Productive Urban Landscapes

Research and practice around the CPUL design concept

Illustrated map showing the area of Southeast False Creek. (Source: City of Vancouver, 2022)

South-East False Creek, Canada

The Southeast False Creek neighbourhood of Vancouver is one of the last remaining brownfield waterfront development sites in the city. Taking up 80 acres and being developed to become home to 16,000 people, this neighbourhood development models how cities can incorporate urban agriculture in high-density, high-rise development areas.

The urban agriculture strategy for Southeast False Creek proposes that there should be a ‘central role of food production in future development of the neighbourhood’. The strategy, which was commissioned in 2002, explores potential for the ‘production, processing and distribution of food.’ The strategy’s aims are to ‘reduce energy and material consumption and the production of wastes, preserve the viability of ecosystems and halt the loss of biodiversity, ensure economic viability and vitality, and strengthen social networks and enhance the quality of life for all in the neighbourhood.’

Aerial view of Vancouver with the Southeast False Creek neighbourhood highlighted. (Source: Carrot City, 2022)

Southeast False Creek is one of the last waterfront brownfield sites in the city. (Source: Carrot City, 2022)

Suggested ways of incorporating urban agriculture into the neighbourhood are to develop public parks to include food productive spaces as opposed to ornamental ones,  to incorporate agriculture into public streets, to encourage schools and day-cares to build gardens, to encourage gardens in private and semi-private yards, for new buildings to be designed with balconies that accommodate food production and to develop and convert rooftops to accommodate food production. It suggests that beekeeping and aquaponics would be valuable and viable in the neighbourhood. As well as this it suggests investing in a commercial greenhouse to operate as a demonstration project. As well as maximising space used for agriculture, the strategy includes a rainwater management system and a neighbourhood energy system. The strategy also implores consideration to develop a shared commercial kitchen and a food incubator.

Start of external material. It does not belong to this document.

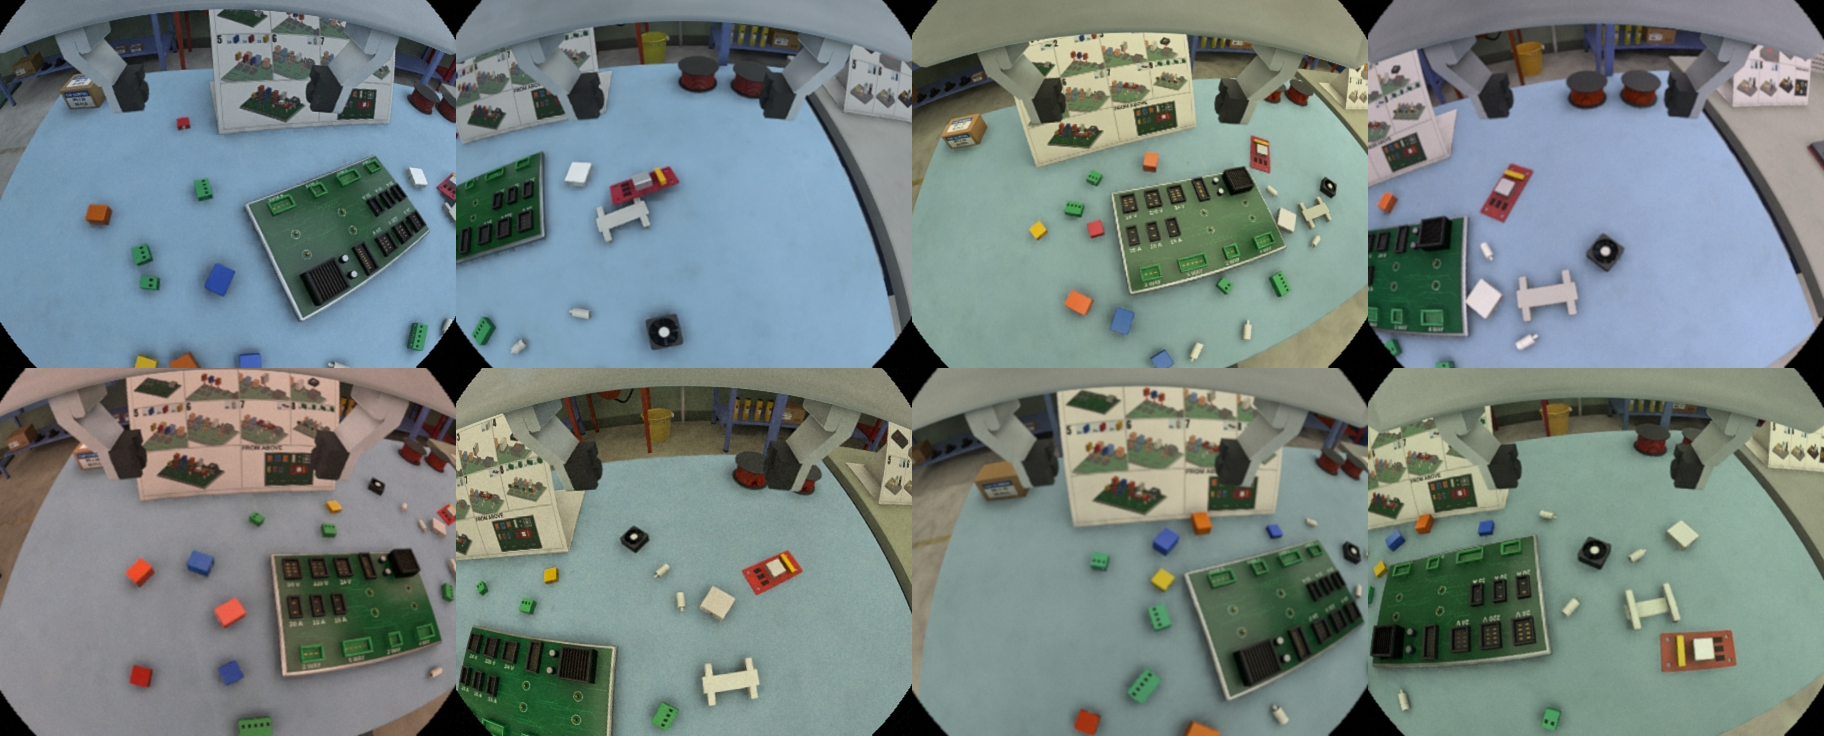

Aerial view of multiple green rooftops. (Source: City of Vancouver, 2022)

The city of Vancouver required at least 50% of the developments in the Millennium Water village to have living roofs. (Source: City of Vancouver, 2022)

Millennium Water, the Vancouver Olympic an Paralympic village situated in False Creek showcases how these suggestions can be implemented. The city of Vancouver required 50% of developments in Millennium Water to have living roofs, and over half of the buildings there do.  All buildings utilise a system which takes ‘heat from untreated sewage to provide heating and hot water to the village and surrounding neighbourhood.’

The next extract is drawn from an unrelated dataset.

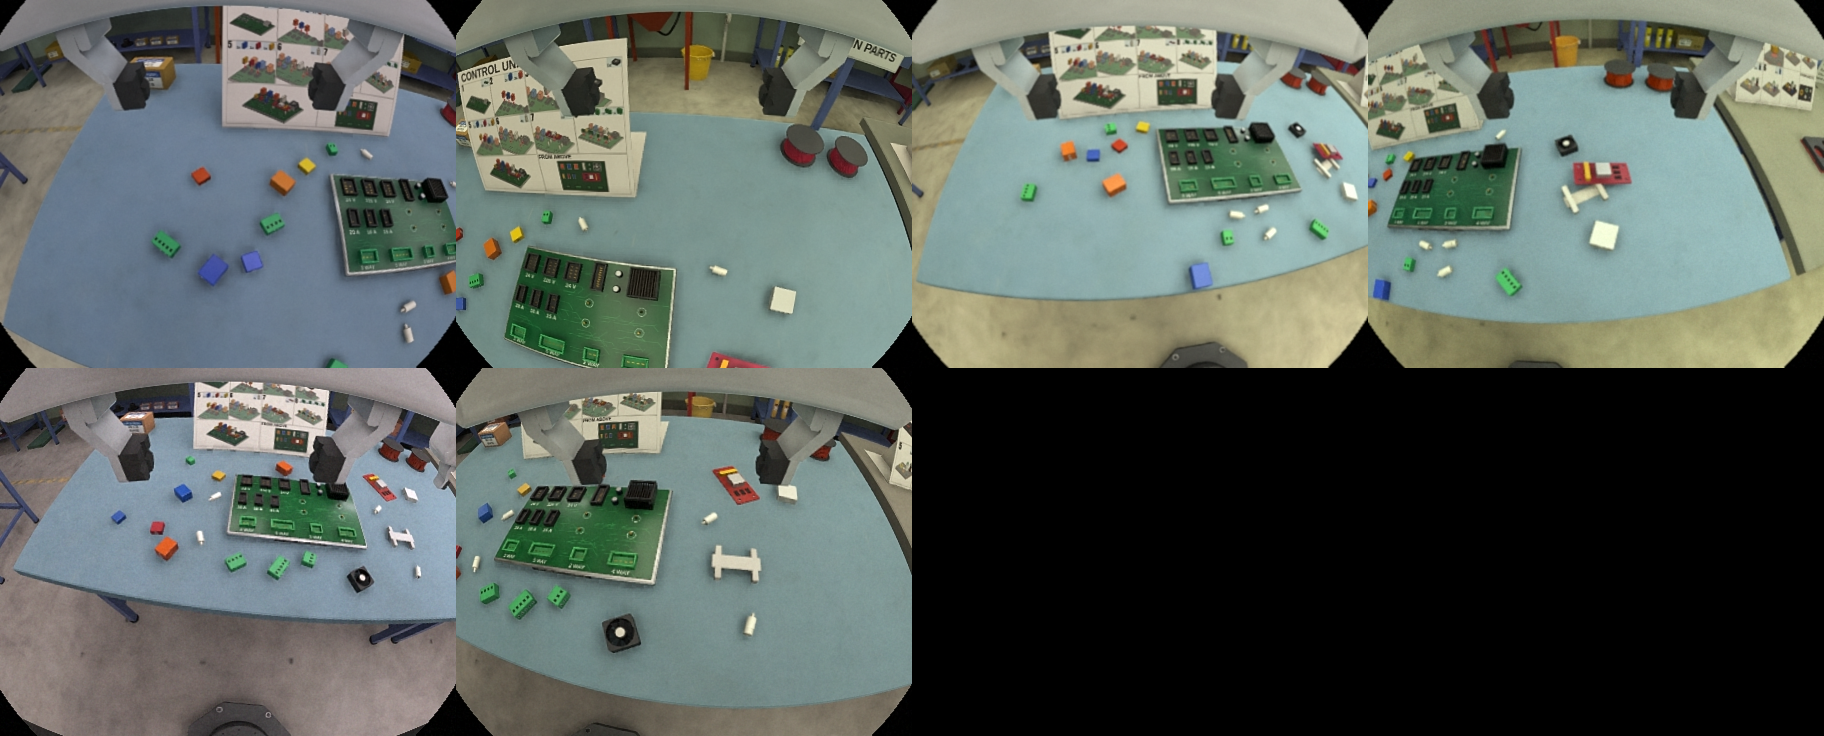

The strategy suggests to implement ways of celebrating food production on a local level, by making spaces for farmers markets and to program food-related events in community spaces and schools. The aim for this is to create a culture within the community around food and sustainability. By implementing this strategy as the neighbourhood develops, the city of Vancouver hopes to create a community around food that can serve as a model for future urban developments.

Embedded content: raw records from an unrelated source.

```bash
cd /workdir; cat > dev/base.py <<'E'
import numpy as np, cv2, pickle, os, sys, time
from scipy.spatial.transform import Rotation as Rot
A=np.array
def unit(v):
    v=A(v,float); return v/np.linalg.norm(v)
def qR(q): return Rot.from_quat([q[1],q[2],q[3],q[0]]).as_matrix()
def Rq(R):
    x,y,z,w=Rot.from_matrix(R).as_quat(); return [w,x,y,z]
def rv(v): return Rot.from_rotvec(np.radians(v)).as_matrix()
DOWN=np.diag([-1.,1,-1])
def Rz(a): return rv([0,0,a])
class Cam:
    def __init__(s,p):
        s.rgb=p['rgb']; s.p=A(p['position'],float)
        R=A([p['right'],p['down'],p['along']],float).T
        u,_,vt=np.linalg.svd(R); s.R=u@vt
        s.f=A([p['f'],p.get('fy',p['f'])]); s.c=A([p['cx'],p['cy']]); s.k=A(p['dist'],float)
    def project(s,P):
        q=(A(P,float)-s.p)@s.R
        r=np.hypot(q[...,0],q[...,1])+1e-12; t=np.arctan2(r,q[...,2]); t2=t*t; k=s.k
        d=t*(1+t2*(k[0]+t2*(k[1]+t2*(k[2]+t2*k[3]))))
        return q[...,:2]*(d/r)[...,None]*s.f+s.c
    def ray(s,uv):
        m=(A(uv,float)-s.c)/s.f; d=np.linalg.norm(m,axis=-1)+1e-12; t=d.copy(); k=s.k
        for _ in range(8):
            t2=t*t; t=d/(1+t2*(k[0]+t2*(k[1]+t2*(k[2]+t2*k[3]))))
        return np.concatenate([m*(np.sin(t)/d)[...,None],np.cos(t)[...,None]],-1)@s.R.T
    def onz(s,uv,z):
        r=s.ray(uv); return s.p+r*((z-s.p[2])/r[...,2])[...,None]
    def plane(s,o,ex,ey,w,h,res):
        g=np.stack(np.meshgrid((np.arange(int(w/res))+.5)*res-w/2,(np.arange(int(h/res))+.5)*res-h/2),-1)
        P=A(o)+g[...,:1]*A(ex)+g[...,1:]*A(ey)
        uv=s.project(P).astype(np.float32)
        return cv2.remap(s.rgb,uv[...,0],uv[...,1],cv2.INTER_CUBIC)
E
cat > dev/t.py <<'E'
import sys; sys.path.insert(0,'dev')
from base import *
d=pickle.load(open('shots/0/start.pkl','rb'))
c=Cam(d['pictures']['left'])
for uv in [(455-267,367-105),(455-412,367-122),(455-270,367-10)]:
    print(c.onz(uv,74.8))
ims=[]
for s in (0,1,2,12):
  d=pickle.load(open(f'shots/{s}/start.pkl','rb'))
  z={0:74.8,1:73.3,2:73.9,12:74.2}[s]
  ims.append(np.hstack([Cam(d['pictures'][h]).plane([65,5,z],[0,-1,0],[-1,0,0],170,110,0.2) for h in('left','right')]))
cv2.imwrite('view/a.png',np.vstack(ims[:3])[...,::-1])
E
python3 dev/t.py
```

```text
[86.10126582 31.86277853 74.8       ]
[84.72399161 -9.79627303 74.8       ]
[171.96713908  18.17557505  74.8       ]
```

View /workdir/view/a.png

Model showing a miniature Millennial Water Village. (Source: Danny Singer, 2022)

The Millennium Water village is the first development within Southeast False Creek. (Source: Danny Singer, 2022)


For further information see the strategy report here.

For information on Southeast False Creek see City of Vancouver’s website here.

Image: The neighbourhood of Southeast False Creek serves as a model for future developments. (Source: City of Vancouver, 2022)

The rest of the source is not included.